Je rejoins mes amis une demi-heure plus tard : Medak et Aifairka sont réveillés, il ne manque plus que Scorpio et Ono, dont les épaules se touchent. J'aimerais les laisser dormir plus longtemps, mais si on leur donne cette liberté, on peut encore attendre longtemps... Comme tous les matins, je me charge de les secouer suffisamment pour qu'ils ne puissent pas se rendormir.

« Putain... Marmonne Scorpio tout en passant une main sur son visage pâle.
-Je peux savoir pourquoi tu me colles, trou d'balle ? S'excite Ono, les paupières à peine ouvertes.
-Ouh la la, on va s'calmer !
-Je me doutais bien que t'étais de ce bord, mais quand même, tu sais que j'ai une nana !
-Commence pas à me soûler dès le matin, toi... »

Ah oui, j'ai oublié de préciser, c'est tous les jours comme ça avec ces deux-là. Incapables de s'entendre, sauf quand la survie du groupe est en jeu. Ça a commencé peu après notre atterrissage dans cette jungle, lorsqu'Ono s'est rendu compte que Cetex, Scorpio et moi étions des CZE. Ono en est l'un des pionniers et a disparu de Contre-Attaque avant mon arrivée ; Scorpio est l'un des plus haut placés dans la hiérarchie actuelle, au même niveau que Cetex. Ono a naturellement profité de son statut de fondateur pour essayer de prendre les commandes de notre groupe, mais Scorpio, bien que désintéressé par le poste de leader, ne l'a pas entendu de cette oreille et est tout de suite monté au créneau. Finalement, nous avons voté pour que Cetex, le plus âgé d'entre nous, prenne les rennes ; ce compromis n'a néanmoins pas suffi à rabibocher ces nouveaux rivaux, qui ne ratent depuis aucune occasion de se chamailler.

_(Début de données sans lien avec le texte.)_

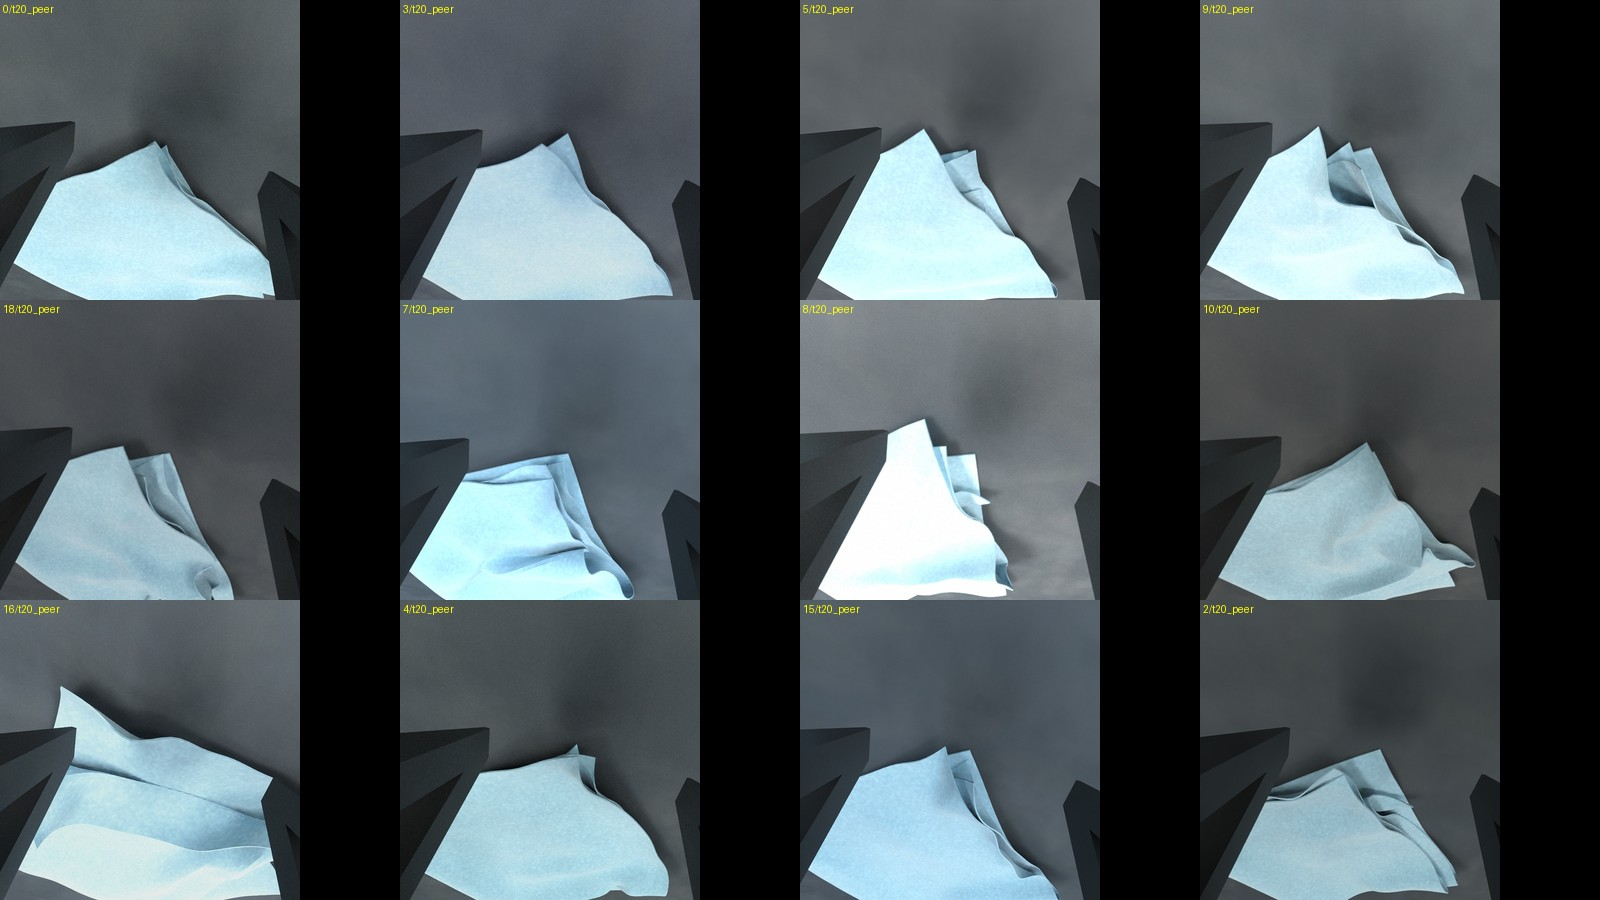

Cetex est le plus calme de nous six ; son extrême gentillesse pourrait être un grand défaut dans sa façon de diriger, mais heureusement, personne n'en profite et chacun vient au contraire apporter de sa personnalité pour harmoniser le travail d'équipe. Son caractère lui est d'une grande aide lorsqu'il tente de gérer notre stress, notre panique ou notre colère, car sans lui, combien d'erreurs aurions-nous fait, et combien seraient encore en vie aujourd'hui, si nous avions écouté nos humeurs ? Ce n'est néanmoins pas un remède miracle à notre survie, étant donné le nombre de pertes que nous avons essuyé jusqu'ici. Mais bon, nous avons convenu de ne pas regarder derrière nous, et de continuer notre route en portant les espoirs de nos défunts. Nous avons fait le serment de les venger, de trouver les auteurs de ce jeu macabre, et d'y mettre fin. Encore faut-il que nous sachions comment sortir d'ici... Nous ne tournons que rarement en rond, mais cette jungle semble sans fin. Chaque jour, nous envoyons des signaux de fumée, en vain. Et chaque jour, nous nous levons avec l'espoir que quelqu'un vienne nous chercher. Aucun avion, aucun hélicoptère ne survole cette région, malgré la clémence permanente du climat. Au fond de moi, je suis persuadé que nous sommes livrés à nous-mêmes jusqu'à la fin, comme si tout cela n'était qu'un test, une expérience dont nous sommes les cobayes.